– Не скажи. А если так, дай мне пару адресов этих дураков.
– Брось. Я хочу сказать кое-что. Ты мой сын.
– Нет, я своего папашу знал. Я его копия. Внешне, по крайней мере.
– Чёрт с ним, с папашей! Я имел в виду, что ты для меня как сын. Ты единственный, кто не брезговал остановиться и поговорить со мной. Я люблю тебя, мой мальчик.
Старик прослезился. Мне стало неловко.
– Поцелуй меня, – сказал он.
– Как? В смысле?
– Как отца. В щёку.
Я встал и поцеловал его в щёку. Неожиданно он меня обнял. Дурдом какой-то! А от Чайковского мурашки бегали по коже.
– Ладно, – отлип от меня старик. – Расскажи мне всё.
– Водки точно нет?
– Я же сказал. Я не держу в доме спиртное уже семнадцать лет, четыре месяца и шесть дней. У меня есть отличный цейлонский чай.
«Не с помойки ли?» – подумал я.
– Я слушаю, – сказал старик.
И я всё рассказал. Ну, как всё? Про встречу с Ирадой и заказ на убийство Вагиза я пока промолчал. Но в остальном исповедался полностью. Даже про тигра, которого видел на дороге. Старик молчал. Я подумал, что сейчас он меня выгонит.
– Два миллиона туда, два сюда, – наконец подал он голос. – Это просто…
– Охуеть?
– Нет, нет, не говори этих слов. Я не ругаюсь матом в доме уже семнадцать лет, четыре месяца и пять дней.
– Но на улице-то материшься, я слышал.
– Там сложно не материться. Погоди, Пётр Ильич меня слишком умиротворяет. Нужно, чтобы мозг работал.
Старик сменил пластинку. Заиграло что-то грозное, бодрящее, прочищающее разум.
– Шостакович, – объявил он. – Симфония номер восемь.
– Класс!
– Мне надо хорошенько всё обдумать.
– Это точно.
Он сел на топчан и уставился в одну точку. Закипел чайник, и я его выключил.

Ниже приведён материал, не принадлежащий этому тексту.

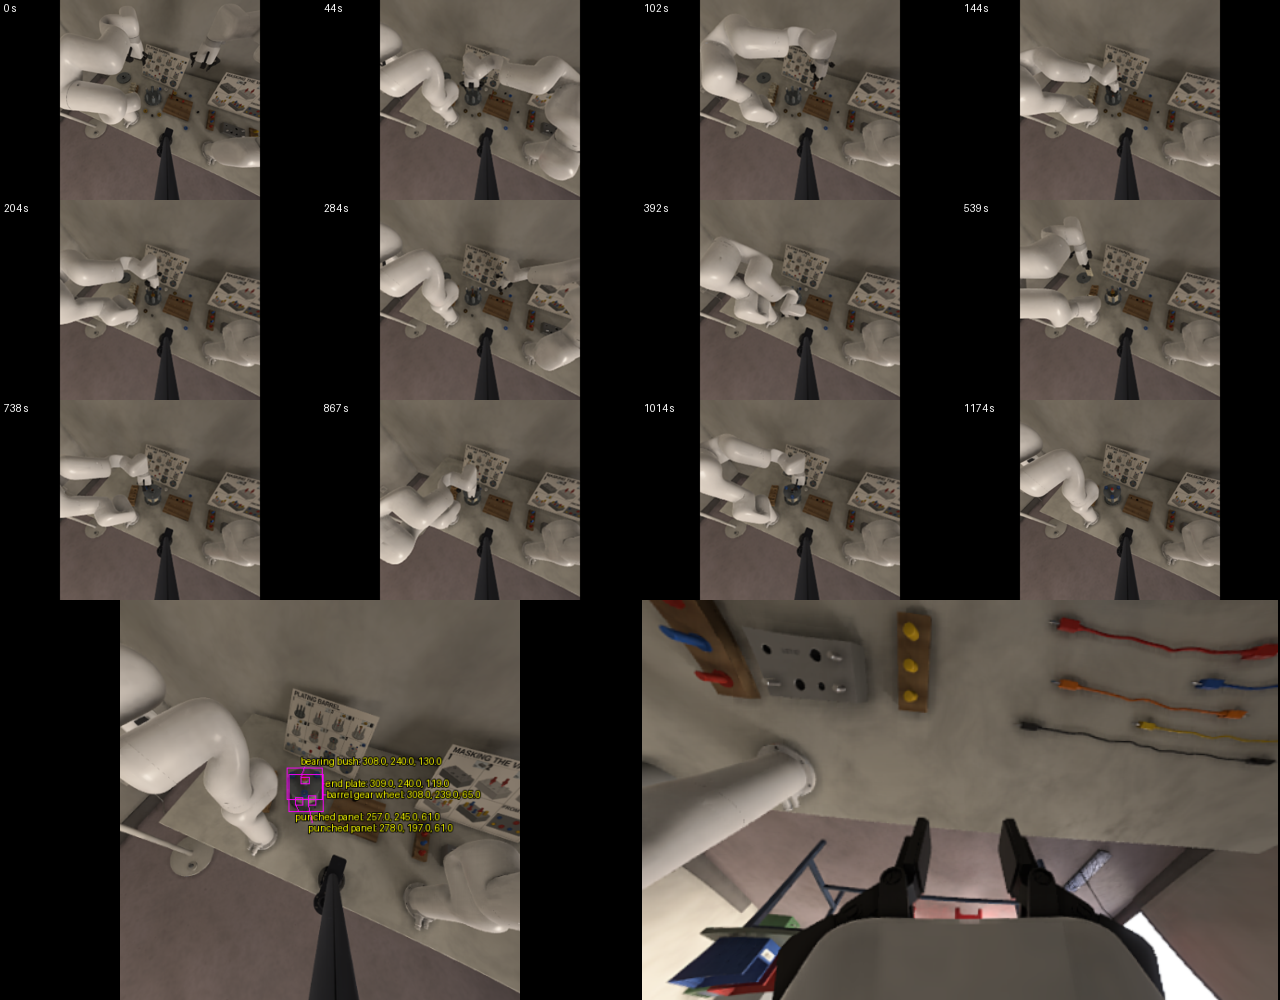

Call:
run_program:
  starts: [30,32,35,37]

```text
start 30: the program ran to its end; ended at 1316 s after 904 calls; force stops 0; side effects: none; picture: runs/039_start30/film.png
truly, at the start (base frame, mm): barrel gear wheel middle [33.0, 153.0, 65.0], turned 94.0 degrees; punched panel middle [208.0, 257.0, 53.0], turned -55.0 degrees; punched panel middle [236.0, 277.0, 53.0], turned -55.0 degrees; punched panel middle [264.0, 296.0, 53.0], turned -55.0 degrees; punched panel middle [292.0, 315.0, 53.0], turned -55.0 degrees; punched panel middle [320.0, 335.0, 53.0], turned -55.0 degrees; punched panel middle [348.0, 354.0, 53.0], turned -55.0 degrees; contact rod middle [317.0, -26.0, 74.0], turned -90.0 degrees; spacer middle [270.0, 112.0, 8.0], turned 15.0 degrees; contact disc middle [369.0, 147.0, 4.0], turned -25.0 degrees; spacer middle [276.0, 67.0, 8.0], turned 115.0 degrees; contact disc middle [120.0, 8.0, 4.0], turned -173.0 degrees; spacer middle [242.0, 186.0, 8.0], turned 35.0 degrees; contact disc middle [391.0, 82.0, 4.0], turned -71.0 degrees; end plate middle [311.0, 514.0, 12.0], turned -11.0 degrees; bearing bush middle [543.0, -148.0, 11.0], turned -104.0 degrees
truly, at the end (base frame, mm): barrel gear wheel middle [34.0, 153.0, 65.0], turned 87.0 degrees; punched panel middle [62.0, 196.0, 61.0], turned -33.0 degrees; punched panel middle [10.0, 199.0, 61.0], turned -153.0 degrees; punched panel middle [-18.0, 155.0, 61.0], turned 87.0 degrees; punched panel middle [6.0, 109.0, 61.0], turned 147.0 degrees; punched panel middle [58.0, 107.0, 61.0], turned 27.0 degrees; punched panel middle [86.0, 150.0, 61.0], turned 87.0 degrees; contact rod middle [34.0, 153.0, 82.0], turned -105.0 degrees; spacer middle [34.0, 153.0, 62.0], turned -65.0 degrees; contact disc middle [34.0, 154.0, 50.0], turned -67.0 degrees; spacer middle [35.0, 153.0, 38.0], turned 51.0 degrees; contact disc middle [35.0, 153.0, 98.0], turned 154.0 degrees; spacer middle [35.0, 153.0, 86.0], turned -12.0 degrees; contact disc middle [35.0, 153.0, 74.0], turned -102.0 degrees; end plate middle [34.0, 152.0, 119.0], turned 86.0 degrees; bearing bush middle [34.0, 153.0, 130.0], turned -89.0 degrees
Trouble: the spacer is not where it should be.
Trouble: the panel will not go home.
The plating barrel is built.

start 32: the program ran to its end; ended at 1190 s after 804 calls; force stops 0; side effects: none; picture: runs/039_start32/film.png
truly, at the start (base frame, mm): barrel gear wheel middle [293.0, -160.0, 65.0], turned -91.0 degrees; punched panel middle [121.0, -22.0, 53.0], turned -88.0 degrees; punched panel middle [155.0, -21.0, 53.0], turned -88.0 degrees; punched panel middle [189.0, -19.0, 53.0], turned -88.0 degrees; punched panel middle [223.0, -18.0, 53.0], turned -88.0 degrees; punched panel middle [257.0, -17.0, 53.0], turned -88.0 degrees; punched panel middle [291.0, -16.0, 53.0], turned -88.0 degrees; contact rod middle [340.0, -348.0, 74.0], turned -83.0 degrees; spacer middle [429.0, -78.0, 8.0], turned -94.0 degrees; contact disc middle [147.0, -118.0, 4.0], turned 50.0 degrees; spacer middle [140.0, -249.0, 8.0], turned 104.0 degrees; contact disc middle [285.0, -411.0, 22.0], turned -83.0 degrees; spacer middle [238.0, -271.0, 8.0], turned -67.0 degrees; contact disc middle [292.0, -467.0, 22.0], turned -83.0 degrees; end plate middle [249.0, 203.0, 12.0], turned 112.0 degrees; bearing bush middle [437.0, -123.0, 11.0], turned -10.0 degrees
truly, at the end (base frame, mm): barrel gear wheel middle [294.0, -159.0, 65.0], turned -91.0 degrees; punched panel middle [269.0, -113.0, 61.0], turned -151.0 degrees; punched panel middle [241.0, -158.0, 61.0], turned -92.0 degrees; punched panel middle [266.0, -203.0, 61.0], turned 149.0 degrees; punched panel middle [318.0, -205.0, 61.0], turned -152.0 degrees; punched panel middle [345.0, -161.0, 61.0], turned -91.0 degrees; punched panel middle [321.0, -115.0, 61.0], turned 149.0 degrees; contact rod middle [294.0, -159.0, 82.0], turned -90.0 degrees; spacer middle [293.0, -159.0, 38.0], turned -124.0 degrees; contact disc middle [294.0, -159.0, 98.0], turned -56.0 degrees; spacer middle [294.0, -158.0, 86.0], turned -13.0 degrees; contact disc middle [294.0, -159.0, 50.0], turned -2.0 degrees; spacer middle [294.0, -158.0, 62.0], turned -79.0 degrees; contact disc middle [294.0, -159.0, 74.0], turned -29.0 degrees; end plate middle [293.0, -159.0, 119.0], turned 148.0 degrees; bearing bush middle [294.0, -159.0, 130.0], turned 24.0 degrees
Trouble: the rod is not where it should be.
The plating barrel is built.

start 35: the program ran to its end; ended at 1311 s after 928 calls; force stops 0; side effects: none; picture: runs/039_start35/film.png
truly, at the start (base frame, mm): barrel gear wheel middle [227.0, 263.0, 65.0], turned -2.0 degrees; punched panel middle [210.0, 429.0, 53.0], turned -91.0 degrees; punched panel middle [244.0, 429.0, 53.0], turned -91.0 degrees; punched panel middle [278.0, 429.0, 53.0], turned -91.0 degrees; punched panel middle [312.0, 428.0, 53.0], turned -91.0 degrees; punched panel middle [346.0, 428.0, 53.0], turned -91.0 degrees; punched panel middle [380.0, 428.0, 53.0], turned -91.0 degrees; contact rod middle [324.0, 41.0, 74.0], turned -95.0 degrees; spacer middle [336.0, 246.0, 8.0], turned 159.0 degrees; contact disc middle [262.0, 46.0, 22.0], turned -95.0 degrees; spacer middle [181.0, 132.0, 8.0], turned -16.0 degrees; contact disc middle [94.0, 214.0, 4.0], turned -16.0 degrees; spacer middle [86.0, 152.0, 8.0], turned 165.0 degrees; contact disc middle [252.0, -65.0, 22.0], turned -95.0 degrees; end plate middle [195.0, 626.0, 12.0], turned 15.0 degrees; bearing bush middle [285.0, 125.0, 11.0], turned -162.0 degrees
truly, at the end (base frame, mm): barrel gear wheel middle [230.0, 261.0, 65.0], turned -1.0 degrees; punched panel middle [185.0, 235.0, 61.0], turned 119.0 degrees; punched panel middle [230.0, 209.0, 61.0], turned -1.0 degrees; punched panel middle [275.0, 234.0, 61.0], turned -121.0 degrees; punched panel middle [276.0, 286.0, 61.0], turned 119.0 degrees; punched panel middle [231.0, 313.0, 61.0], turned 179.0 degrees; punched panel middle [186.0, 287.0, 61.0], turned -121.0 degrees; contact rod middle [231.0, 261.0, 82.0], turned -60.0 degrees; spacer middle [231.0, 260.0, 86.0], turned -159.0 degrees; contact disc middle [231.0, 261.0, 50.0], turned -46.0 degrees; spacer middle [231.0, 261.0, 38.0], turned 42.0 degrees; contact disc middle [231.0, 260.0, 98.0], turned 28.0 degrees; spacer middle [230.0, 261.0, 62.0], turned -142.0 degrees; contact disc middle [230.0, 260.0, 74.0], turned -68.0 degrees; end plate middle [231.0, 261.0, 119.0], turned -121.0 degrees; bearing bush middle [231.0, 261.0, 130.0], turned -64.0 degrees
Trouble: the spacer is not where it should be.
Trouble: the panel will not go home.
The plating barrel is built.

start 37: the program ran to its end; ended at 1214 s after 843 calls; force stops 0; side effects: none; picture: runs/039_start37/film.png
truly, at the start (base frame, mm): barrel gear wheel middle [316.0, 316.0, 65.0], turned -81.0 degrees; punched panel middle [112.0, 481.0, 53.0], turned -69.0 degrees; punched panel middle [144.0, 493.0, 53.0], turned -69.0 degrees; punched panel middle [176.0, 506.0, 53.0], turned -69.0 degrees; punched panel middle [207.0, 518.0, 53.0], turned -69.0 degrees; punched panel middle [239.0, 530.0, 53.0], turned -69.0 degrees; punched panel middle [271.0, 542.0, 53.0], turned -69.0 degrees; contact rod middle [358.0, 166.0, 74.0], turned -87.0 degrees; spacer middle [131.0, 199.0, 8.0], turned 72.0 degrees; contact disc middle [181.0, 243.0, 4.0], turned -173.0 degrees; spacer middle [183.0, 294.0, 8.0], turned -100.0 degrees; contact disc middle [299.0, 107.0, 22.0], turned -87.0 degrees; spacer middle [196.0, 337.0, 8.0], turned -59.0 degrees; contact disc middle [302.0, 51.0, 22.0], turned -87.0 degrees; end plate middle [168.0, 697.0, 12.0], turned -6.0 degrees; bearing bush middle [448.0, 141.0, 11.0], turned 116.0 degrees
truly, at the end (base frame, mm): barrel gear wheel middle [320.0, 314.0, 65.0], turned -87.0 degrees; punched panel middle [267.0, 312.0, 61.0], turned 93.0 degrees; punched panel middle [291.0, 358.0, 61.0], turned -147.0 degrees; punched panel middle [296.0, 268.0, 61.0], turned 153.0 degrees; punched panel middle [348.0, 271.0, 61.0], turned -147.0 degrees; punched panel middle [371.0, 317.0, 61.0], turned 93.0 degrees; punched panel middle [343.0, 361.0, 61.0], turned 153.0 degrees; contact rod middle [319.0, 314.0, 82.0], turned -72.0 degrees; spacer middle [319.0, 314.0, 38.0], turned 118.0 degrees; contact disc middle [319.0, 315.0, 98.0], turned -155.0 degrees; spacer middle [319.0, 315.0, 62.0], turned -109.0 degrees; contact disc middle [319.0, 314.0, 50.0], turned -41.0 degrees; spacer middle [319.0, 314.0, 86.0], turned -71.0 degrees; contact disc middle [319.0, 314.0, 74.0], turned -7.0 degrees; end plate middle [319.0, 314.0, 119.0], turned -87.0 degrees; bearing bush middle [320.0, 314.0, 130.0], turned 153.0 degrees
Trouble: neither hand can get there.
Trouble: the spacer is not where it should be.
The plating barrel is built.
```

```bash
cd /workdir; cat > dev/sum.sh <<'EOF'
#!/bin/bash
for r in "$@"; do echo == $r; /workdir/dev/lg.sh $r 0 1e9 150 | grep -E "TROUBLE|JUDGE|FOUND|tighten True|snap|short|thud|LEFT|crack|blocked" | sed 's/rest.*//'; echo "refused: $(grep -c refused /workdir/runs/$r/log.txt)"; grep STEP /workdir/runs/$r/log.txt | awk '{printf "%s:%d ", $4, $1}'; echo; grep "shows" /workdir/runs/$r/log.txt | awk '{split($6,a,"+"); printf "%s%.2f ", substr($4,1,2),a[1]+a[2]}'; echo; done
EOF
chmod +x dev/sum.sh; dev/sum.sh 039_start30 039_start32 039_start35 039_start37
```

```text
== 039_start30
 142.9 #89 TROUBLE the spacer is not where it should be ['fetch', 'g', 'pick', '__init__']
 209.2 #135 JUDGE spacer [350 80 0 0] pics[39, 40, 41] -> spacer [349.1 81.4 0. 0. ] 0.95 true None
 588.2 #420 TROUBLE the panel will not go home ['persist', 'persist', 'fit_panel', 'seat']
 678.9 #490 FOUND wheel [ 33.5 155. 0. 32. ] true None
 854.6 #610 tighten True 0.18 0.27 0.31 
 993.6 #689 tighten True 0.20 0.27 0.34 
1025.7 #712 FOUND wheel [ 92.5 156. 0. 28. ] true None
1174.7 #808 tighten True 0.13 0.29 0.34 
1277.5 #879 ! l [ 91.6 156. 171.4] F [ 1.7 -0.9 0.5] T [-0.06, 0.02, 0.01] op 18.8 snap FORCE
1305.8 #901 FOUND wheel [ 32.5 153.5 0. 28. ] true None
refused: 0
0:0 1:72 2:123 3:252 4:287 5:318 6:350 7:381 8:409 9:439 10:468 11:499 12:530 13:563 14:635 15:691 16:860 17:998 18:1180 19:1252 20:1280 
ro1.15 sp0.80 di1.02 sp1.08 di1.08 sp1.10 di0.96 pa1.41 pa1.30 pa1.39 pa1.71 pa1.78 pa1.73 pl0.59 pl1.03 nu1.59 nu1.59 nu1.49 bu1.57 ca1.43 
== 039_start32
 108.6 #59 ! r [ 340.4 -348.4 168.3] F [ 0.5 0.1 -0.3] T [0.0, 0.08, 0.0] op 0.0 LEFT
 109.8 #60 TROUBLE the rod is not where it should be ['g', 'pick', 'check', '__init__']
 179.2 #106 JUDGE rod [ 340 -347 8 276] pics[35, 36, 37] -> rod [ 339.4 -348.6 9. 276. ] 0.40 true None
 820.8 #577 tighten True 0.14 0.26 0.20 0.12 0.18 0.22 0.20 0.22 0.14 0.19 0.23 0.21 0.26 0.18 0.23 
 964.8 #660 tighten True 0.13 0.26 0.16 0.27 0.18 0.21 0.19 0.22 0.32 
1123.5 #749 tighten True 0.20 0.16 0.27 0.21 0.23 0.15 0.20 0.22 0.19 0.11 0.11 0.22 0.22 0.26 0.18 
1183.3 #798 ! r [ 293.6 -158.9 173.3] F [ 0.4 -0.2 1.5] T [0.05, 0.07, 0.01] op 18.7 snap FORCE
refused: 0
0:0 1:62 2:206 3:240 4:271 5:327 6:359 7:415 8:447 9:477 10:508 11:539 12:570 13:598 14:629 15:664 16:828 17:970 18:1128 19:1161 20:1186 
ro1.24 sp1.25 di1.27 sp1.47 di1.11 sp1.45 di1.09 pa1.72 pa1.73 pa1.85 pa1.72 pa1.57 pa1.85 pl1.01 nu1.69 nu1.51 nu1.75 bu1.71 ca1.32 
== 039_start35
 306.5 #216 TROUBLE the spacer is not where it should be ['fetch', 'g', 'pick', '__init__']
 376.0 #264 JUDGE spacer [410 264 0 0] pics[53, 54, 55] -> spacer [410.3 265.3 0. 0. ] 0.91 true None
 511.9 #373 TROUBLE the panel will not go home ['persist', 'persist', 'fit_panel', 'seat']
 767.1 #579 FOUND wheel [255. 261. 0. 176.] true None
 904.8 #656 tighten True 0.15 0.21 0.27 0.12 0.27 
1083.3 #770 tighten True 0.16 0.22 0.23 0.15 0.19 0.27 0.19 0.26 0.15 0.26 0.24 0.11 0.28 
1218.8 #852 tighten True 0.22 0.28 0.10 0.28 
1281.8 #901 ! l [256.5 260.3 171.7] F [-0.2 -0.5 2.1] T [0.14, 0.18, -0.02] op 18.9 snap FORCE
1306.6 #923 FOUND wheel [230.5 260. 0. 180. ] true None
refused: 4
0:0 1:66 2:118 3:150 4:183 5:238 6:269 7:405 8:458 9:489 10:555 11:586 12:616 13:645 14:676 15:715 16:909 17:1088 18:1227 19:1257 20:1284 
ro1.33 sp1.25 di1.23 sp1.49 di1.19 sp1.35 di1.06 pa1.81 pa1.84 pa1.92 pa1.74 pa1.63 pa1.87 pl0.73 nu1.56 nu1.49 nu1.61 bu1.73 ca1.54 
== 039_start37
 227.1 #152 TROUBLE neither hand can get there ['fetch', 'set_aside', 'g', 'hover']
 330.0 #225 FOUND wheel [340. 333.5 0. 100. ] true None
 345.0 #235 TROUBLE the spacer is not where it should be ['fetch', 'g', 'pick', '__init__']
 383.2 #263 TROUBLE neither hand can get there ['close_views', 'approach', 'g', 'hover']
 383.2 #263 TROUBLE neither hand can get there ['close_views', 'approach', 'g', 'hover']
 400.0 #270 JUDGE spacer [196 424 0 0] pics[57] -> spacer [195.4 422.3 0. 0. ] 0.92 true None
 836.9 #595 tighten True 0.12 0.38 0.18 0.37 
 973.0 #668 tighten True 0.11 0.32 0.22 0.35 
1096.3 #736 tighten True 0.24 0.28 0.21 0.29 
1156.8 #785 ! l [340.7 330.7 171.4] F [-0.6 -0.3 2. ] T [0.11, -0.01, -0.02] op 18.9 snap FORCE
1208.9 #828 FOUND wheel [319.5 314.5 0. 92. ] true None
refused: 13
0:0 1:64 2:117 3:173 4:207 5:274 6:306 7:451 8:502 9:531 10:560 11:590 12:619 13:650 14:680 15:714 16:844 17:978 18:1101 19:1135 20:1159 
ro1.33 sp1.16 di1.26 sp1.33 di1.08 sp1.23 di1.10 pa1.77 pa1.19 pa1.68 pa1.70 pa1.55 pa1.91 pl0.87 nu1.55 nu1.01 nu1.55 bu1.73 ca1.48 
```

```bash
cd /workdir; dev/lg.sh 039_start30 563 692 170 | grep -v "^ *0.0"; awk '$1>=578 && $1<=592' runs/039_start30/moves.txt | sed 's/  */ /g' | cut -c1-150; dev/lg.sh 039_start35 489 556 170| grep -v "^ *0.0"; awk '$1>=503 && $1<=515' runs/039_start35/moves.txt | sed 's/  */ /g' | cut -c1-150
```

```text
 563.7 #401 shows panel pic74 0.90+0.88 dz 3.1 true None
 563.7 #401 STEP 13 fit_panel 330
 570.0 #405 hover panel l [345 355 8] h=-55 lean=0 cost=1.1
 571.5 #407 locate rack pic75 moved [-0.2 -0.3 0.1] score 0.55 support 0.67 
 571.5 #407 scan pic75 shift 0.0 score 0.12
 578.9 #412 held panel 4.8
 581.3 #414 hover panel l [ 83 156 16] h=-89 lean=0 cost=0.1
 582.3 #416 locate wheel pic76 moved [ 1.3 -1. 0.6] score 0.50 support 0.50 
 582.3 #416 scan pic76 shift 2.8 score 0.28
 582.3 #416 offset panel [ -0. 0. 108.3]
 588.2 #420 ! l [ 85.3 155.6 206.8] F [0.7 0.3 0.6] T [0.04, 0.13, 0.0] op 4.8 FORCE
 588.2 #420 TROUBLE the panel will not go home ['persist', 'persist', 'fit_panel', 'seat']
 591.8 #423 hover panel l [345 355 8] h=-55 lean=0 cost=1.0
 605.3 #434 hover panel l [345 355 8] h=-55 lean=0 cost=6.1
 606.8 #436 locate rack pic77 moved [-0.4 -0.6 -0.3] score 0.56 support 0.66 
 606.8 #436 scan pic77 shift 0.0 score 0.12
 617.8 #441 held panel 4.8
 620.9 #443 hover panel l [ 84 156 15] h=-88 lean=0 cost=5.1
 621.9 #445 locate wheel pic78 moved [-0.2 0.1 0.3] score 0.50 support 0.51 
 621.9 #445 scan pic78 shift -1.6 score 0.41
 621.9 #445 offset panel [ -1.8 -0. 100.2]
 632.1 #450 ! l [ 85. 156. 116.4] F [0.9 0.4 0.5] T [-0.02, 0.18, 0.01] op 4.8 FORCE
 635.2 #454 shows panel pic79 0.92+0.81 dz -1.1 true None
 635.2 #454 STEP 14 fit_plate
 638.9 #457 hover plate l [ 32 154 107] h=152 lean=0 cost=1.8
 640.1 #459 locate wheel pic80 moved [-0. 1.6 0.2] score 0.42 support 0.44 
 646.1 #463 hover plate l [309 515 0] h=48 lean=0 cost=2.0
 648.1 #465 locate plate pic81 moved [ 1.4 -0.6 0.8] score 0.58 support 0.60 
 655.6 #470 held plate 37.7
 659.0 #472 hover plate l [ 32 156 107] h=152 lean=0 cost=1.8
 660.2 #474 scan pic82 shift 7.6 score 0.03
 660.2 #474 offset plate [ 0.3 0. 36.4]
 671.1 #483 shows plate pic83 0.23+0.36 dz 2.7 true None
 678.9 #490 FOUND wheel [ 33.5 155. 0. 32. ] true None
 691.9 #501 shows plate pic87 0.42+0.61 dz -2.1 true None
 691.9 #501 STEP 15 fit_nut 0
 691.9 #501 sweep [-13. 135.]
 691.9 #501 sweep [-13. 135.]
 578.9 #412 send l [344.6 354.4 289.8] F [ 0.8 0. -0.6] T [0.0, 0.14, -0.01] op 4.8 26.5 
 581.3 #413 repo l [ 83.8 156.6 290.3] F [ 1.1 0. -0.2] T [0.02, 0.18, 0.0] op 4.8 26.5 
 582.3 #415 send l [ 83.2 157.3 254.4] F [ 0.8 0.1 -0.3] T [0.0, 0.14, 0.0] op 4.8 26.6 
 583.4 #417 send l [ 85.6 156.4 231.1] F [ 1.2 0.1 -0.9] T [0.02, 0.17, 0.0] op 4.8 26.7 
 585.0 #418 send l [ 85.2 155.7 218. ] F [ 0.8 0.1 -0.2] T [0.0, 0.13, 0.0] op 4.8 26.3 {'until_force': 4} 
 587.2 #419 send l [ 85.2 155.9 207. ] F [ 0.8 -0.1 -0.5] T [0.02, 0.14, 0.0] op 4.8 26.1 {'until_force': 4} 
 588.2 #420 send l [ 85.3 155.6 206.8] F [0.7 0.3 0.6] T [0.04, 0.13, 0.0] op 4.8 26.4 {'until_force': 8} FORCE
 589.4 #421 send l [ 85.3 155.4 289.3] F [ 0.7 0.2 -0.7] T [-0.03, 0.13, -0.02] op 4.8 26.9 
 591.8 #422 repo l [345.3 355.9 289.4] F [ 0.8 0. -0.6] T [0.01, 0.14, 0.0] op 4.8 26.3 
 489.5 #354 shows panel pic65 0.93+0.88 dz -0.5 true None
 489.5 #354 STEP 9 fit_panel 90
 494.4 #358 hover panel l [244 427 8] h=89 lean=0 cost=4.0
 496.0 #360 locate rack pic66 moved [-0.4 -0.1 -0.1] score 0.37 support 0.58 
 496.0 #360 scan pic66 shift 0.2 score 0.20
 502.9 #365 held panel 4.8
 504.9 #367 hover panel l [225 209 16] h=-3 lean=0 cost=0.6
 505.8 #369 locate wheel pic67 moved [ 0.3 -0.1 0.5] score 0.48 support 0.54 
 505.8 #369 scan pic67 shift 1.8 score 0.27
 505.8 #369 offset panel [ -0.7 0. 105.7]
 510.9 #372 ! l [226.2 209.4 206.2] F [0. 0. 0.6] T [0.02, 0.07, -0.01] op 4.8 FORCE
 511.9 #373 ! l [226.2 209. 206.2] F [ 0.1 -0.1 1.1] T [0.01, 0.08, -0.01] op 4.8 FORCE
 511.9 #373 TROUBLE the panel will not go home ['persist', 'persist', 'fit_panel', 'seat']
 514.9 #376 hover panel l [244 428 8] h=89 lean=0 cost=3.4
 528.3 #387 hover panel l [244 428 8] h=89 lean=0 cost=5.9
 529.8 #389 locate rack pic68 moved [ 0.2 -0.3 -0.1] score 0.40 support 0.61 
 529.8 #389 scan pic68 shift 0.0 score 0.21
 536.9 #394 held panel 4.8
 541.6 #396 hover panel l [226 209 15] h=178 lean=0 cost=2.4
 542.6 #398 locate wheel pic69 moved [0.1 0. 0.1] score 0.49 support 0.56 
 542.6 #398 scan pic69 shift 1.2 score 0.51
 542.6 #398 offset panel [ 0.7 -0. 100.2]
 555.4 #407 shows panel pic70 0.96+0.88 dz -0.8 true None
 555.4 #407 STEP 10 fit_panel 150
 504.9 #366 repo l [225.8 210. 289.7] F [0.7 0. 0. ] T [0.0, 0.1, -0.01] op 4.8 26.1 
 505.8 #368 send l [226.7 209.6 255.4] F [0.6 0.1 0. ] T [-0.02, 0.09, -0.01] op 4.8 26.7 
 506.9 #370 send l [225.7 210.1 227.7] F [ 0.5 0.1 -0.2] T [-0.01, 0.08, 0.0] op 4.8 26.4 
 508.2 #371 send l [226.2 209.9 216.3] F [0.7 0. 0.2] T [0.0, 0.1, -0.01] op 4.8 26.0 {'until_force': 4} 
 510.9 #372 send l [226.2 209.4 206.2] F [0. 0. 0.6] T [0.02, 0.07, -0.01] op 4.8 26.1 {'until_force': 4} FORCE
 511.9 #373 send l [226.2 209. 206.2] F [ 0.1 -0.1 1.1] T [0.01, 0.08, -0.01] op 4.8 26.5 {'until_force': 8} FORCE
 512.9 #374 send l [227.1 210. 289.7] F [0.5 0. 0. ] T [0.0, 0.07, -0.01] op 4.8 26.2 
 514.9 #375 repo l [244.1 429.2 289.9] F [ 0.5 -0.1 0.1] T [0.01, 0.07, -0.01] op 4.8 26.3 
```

– На ночлег я тебя устрою, – сказал старик.
– Спасибо.
– Тут живёт одинокая глухая бабка. Я ей помогаю иногда. Мусор выношу, в магазин хожу. Поживёшь у неё. Я скажу, что ты мой сын. Она точно пустит.
– Ох, спасибо.
– Сиди здесь.
Старик вышел. Шостакович закончил. Я выключил проигрыватель. Включил плитку, чтобы снова нагреть чайник. Вскоре старик вернулся.
– Дело в шляпе, – сказал он. – Бабка тебя пустит. Она спросила, любишь ли ты кошек.
– Да, конечно.
– Отлично. Дело в том, что у неё живёт несколько кошек. Она беспокоится, чтобы ты их не обижал.
– Нет, конечно. И в мыслях не держу. Я ведь и в детстве животных не мучил.
– А я мучил, – сказал старик. – Так, чайник скипел?
Он достал заварочный чайник, насыпал в него из пачки и залил кипятком.
– Я не слышу музыки, – сказал он. – Что тут у нас?
Старик убрал Шостаковича и достал другую пластинку. Включил. Заиграло нечто торжественное.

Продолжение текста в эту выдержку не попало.